Anggita menatap dua lembar kertas berisi kontrak yang akan ia jalani selama satu tahun ke depan. Di sana tertulis persyaratan :
1. Pihak pertama WAJIB memenuhi semua yang di butuhkan oleh pihak kedua.
2. Pihak pertama akan membayar sejumlah uang sesuai yang di sepakati bersama pihak kedua.
3. Pihak kedua dengan sukarela dan tanpa paksaan meminjamkan rahimnya untuk mengandung keturunan dari pihak pertama.
4. Pihak pertama hanya akan memberikan benihnya ke rumah sakit yang mana akan di suntikkan ke dalam rahim pihak kedua.
5. Pihak kedua dengan sukarela menjalani pemeriksaan di dokter kandungan yang sudah di tentukan.
6. Selama proses kontrak, pihak kedua akan pindah ke Apartemen yang sudah di sediakan.
7. Jika selama satu tahun pihak kedua tak kunjung hamil, maka pihak kedua harus membayar sejumlah uang yang sudah diberikan.
8. Tidak boleh ada cinta dan s*x di antara pihak pertama dan kedua.
9. Jika pihak pertama atau kedua membocorkan kontrak, maka pihak yang membocorkan harus membayar ganti rugi kepada pihak yang di rugikan sebanyak dua kali lipat.

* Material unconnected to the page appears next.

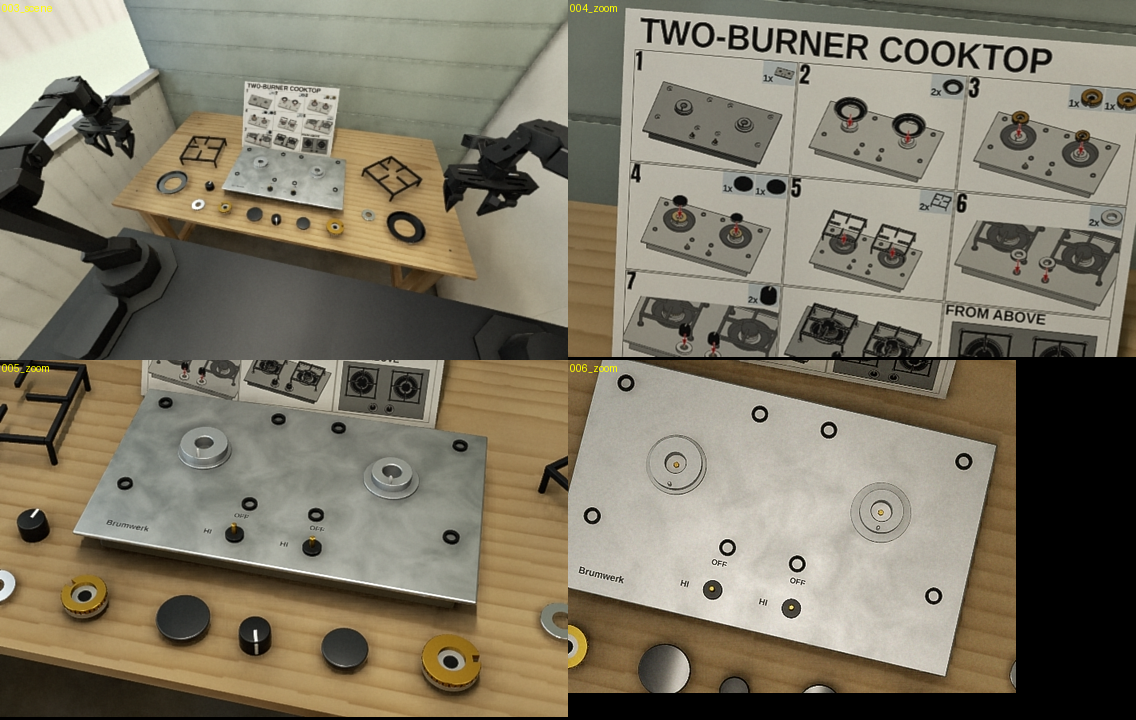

10. Anak yang dilahirkan oleh pihak kedua akan sepenuhnya menjadi milik pihak pertama. Pihak kedua berjanji TIDAK AKAN menginginkan hak asuh dari anak yang di lahirkan.
11. Uang yang di janjikan akan di transfer 30% setelah selesai tanda tangan kontrak, dan sisanya akan dibayarkan setelah pihak kedua dinyatakan hamil.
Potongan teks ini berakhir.